Don Alvaro Ou La Force du Destin est une pièce en cinq actes — dénommés cinq journées, comme à la grande époque du siècle d'or espagnol — et écrite en vers et en prose par Ángel de Saavedra, devenu sur le tard duc de Rivas, éminente personnalité politique, militaire et littéraire espagnole de la première moitié du XIXème siècle.
C'est une tragédie romantique par excellence, du genre de celles qu'aurait pu nous concocter
Victor Hugo, par exemple. À la différence qu'ici, derrière la fiction, on retrouve beaucoup de similitudes entre ce brave Don Alvaro et l'auteur lui-même.
Lui qui est issu de la plus pure et de la plus haute noblesse andalouse ; lui qui a aussi su faire montre de sa valeur et de sa bravoure au combat face aux armées de Napoléon ; lui encore qui est un Grand d'Espagne ; lui pourtant qui est contraint à l'exil ou à se cacher comme le dernier des malfrats ; lui enfin qui revient en grâce... comme pour mieux être disgracié de nouveau.
Eh bien il y a vraiment de cela dans cette pièce, où le bel et noble Alvaro se fait ravaler au rang des chiens, sous prétexte que toutes les branches de son arbre généalogique n'auraient pas la couleur voulue.
Il vient d'Amérique, c'est un fait. Selon la lumière, sa peau a des colorations d'un mat peu ordinaire, c'est un autre fait. Mais il a un nom, des manières, une fortune qui le rendent respectable aux yeux de tous. Aux yeux de tous, sauf du marquis de Calatrava qui lui fait l'affront de lui refuser la main de sa fille Léonore alors même que les deux jeunes gens brûlent du plus torride amour.
Non content de lui refermer la porte au nez, le marquis de Calatrava expédie sa fille pour une destination inconnue à la campagne, histoire de la soustraire aux regards et aux tentations qu'ils pourraient avoir mutuellement d'enfreindre son interdiction.
Noblesse des sentiments face aux bouillonnements de la passion, lesquels seront les plus forts ? Car on a beau être mécontent d'un verdict, le respect dû à un marquis, surtout s'il est père de celle que l'on convoite doit primer sur tout. de même, l'on a beau être rebelle, lorsqu'on est fille d'un marquis, qui plus est d'un marquis aimant, on vénère son père et l'on y réfléchit à deux fois avant de lui désobéir.
C'est pourtant, et malgré tous les obstacles, ce qu'ils sont prêts à faire, Don Alavaro et Doña Léonore, méditer un sournois enlèvement et se marier en catimini pour se réfugier ensuite sous les ailes infranchissables d'une union divine afin de vivre leur amour comme il leur convient.

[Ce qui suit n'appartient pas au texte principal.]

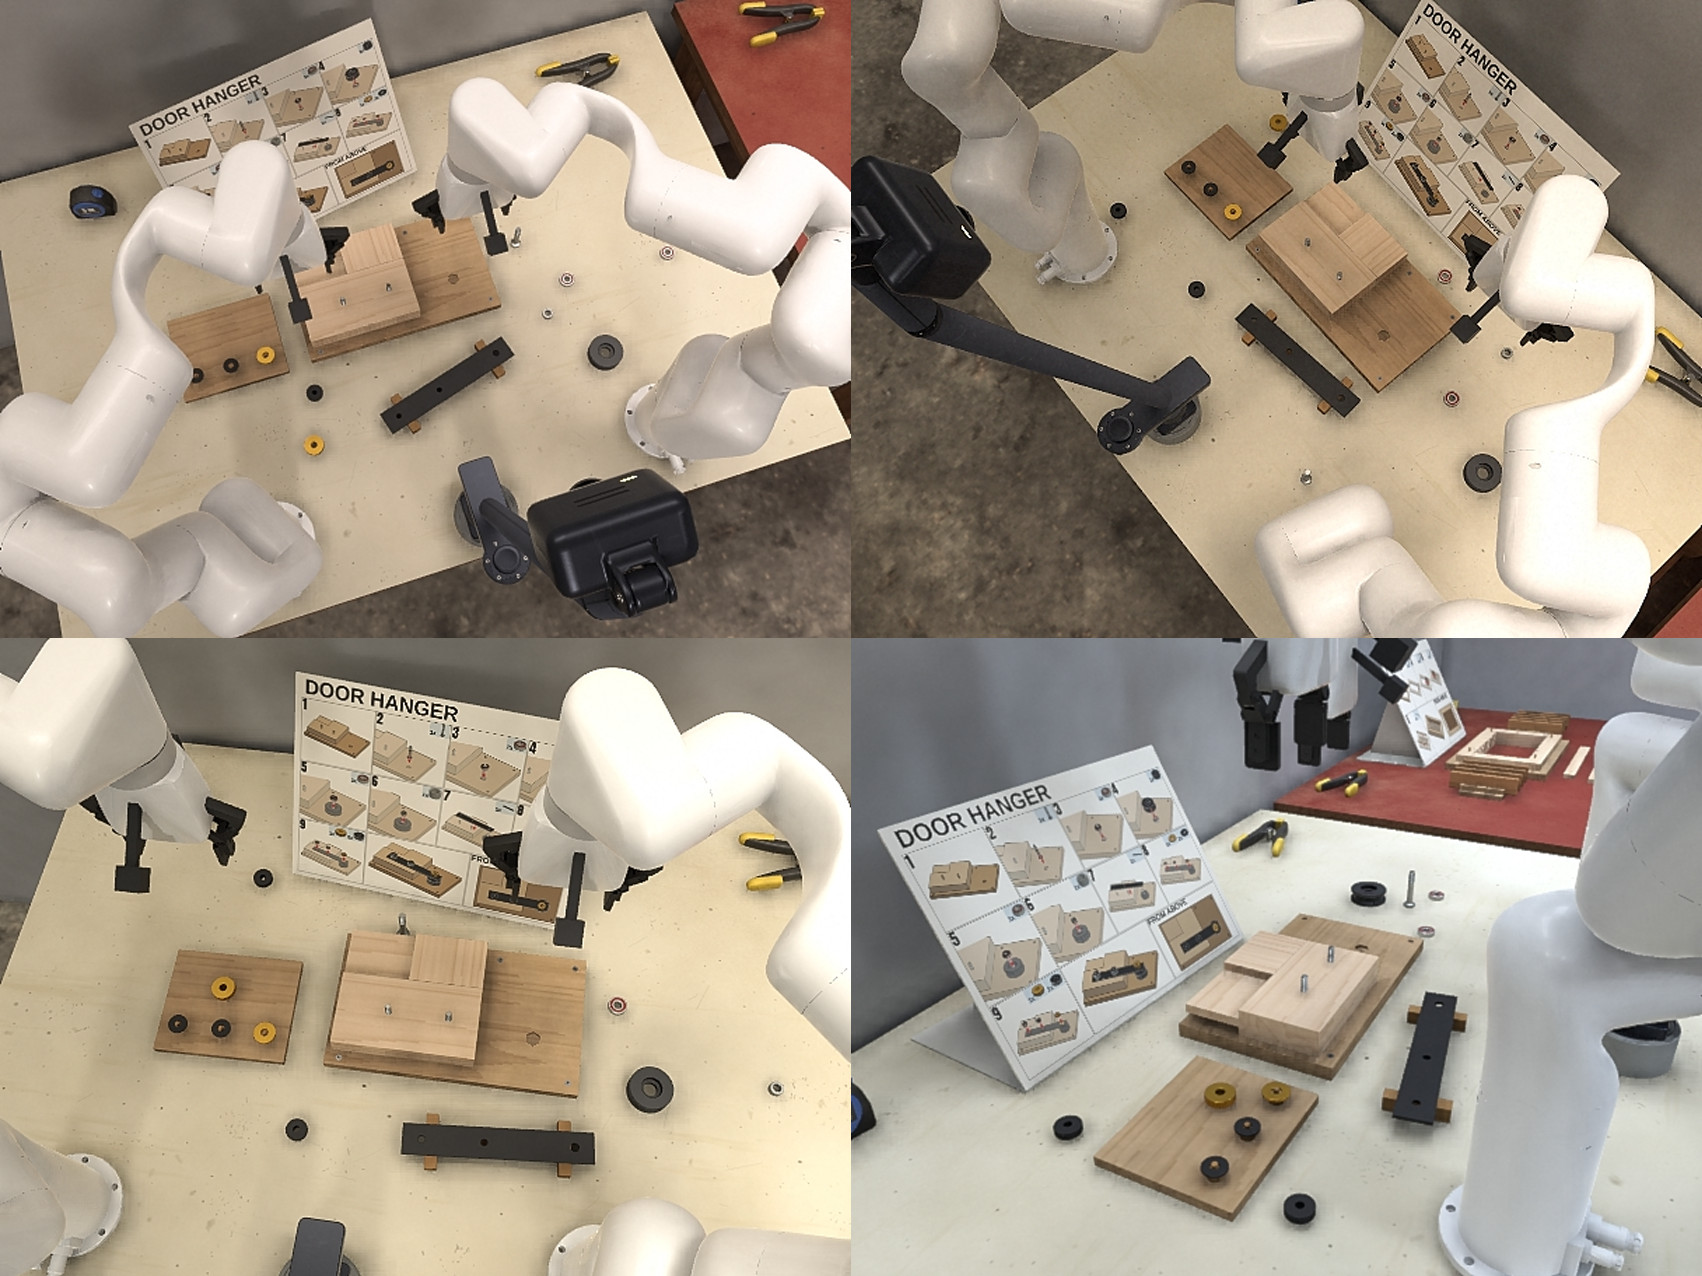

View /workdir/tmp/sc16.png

Le destin. le destin, Alvaro ! La force du destin. Tu n'y avais pas pensé, malheureux ! Quand rien ne se goupille comme il le faudrait, quand un battement d'aile de papillon en Australie provoque un cyclone aux Caraïbes. Non, décidément, rien de rien ne se déroule comme tu l'aurais espéré mon pauvre don Alvaron, fier et brave Alvaro, infortuné Alvaro...
L'auteur parvient au XIXème siècle à redonner à sa pièce un souffle qu'on croyait disparu, le souffle étonnant de la littérature espagnole du fameux siècle d'or de
Cervantes et
Lope de Vega. Il y greffe également tout le romantisme de son époque, tel qu'auraient pu le savourer des dramaturges allemands comme Schiller ou
Kleist. le produit fini ne me semble pas très éloigné d'une facture et d'un discours à la Hugo.
Si j'essaie de prélever la nature du message qui y est délivré, j'y vois tout d'abord une puissante dénonciation du préjugé en général et du préjugé raciste en particulier. J'y vois aussi un fatalisme très noir, qui prétend que quoi que vous fassiez, quand il est écrit que les choses doivent tourner mal, elles tournent mal de toute façon. Et une telle vision négative sur la force du destin peut éventuellement se comprendre dans son cas personnel, lui qui a assisté à l'effondrement de la puissance espagnole de par le monde et de sa classe dirigeante (dont il faisait partie) mais qui repose selon moi sur des prémisses fausses.
Au final, une bonne pièce, solide mais pas incontournable selon moi. Ceci n'est bien entendu qu'un avis, c'est-à-dire, très peu de chose.